Chattychoo · 18/04/2026 11:50

I am a cleaner , I am half semployed half self employed. I charge £15 an hour(north west) , some I provide cleaning products some they provide.
I last increased my rates 3 years ago but now employ my daughter a few hours a week.
I have a few clients I travel to (20 mile round trip) and due to inflation, fuel and general increased prices thought it was time for a price increase.
i have googled and tried to find what the general prices people charge and I don't want to overcharge anyone.
i have sent a couple of clients that I travel to an email raising to £17.50 an hour but it's not going down well. I haven't heard off one but the other has questioned it . I stated costs have risen and did mention fuel which I probably shouldn't have.
Ive been asked to re consider as it's now coming back down but all my other costs have gone up, insurance , minimum wage even cost of washing my cloths , even my rent so now I don't know how to reply , I feel I'm overcharging and wish I'd never mentioned it!

OP posts:
Ookl · 18/04/2026 17:34

yanbu, raise and if it’s a problem for them replace them, as you’re full etc hopefully it won’t be too much work, advertise on fb groups etc that you have openings. I’m in north Scotland, it’s £20 an hour here.
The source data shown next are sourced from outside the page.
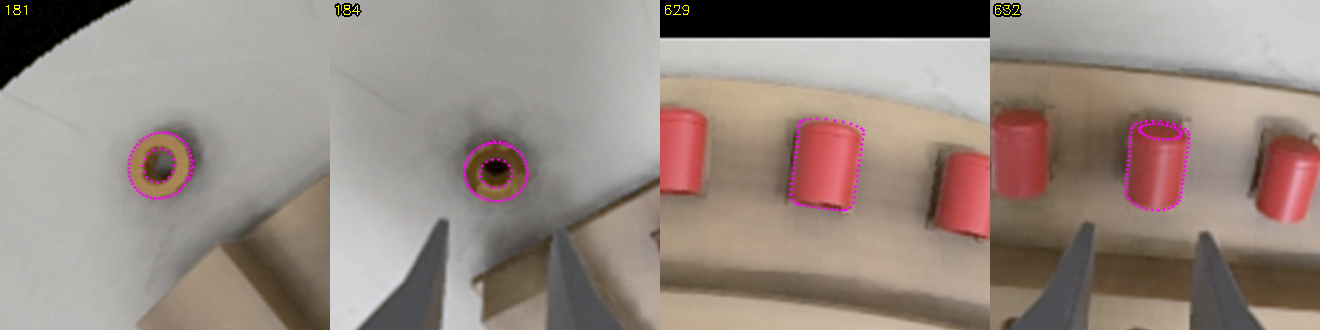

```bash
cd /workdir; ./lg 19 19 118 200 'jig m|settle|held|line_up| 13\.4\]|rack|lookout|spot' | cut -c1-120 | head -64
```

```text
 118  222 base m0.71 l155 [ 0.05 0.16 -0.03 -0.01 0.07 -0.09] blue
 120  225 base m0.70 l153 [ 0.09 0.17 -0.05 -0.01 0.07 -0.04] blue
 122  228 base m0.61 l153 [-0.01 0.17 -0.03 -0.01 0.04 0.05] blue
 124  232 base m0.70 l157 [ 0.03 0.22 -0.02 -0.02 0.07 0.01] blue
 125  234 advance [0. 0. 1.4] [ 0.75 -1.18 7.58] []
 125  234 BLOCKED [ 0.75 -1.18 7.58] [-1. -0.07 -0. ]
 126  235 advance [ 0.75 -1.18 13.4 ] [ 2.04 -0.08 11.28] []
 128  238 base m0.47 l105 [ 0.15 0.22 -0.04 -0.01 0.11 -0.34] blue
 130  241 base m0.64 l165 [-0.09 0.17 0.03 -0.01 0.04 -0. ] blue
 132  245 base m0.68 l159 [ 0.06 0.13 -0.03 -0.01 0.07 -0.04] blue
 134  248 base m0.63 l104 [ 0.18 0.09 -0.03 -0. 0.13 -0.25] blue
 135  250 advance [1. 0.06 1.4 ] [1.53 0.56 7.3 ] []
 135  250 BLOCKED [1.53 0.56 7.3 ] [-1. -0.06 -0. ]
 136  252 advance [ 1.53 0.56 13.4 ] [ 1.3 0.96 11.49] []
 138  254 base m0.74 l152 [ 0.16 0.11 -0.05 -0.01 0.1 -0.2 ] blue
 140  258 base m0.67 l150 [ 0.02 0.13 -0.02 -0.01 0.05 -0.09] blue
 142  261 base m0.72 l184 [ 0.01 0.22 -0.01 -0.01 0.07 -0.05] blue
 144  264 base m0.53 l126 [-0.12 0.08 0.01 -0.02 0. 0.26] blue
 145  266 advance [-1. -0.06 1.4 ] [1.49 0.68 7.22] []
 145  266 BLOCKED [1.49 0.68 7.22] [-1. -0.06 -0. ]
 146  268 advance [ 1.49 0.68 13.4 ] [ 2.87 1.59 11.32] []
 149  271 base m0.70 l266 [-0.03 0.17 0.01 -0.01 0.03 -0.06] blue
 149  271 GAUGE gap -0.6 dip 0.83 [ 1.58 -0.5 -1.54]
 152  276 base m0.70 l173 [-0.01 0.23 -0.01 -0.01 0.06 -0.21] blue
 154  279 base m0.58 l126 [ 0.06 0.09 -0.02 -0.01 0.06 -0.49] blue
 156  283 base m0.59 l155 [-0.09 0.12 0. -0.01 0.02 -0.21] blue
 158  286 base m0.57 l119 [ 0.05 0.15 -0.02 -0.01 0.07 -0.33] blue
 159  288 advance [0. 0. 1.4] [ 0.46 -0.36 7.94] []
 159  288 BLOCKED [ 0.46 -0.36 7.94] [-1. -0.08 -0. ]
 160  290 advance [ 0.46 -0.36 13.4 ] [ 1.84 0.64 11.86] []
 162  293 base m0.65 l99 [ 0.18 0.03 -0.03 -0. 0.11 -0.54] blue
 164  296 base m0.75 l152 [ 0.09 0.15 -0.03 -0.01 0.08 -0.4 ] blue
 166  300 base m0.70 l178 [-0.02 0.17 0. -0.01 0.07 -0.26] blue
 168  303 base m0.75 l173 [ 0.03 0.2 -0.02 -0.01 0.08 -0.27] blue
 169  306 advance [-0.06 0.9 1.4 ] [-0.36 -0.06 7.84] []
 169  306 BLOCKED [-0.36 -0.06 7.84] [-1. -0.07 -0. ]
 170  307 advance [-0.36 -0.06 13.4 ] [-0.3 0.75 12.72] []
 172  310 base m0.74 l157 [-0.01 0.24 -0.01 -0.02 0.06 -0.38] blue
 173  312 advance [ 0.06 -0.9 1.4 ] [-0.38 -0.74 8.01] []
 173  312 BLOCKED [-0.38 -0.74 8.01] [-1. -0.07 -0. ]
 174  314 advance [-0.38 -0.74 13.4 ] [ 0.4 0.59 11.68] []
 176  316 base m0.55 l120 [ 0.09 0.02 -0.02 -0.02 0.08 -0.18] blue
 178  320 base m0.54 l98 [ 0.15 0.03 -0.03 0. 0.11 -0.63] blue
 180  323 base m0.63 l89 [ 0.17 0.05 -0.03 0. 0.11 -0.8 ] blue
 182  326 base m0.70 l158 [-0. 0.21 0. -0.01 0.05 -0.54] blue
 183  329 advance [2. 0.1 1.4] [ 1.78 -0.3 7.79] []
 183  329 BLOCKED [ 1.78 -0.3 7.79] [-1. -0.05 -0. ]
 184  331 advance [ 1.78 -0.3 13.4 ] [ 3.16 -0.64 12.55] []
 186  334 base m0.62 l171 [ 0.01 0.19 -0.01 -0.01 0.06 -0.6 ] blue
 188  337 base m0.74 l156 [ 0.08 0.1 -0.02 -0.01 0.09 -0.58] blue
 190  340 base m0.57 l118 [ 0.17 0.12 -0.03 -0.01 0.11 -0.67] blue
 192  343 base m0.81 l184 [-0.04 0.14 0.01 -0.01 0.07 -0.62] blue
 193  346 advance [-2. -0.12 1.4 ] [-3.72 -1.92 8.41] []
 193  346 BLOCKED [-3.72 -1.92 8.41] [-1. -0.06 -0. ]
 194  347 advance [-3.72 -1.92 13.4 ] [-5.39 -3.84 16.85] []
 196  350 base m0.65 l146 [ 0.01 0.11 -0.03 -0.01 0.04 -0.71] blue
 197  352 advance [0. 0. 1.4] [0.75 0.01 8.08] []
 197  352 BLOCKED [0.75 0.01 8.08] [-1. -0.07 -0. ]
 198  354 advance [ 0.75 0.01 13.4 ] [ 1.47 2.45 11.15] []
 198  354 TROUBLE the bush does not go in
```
FoxandDuck · 18/04/2026 17:37

My cleaner told me she was putting her prices up on Friday. I’ve been expecting it since Christmas as she hadn’t put her prices up for at least twelve months and we all know prices are soaring. She has always put her prices up by £1 each time, possibly, like you, for ease but this means that it’s been over 5% each time. My pay rises have been nothing like that so she is now costing a greater amount of my income than she did when I first had her. This time, it may be the straw that breaks the camel’s back but, if it is, it will be because I can no longer afford a cleaner. I don’t expect her to charge me less when I am sure there are others who would be prepared to pay her increased rates.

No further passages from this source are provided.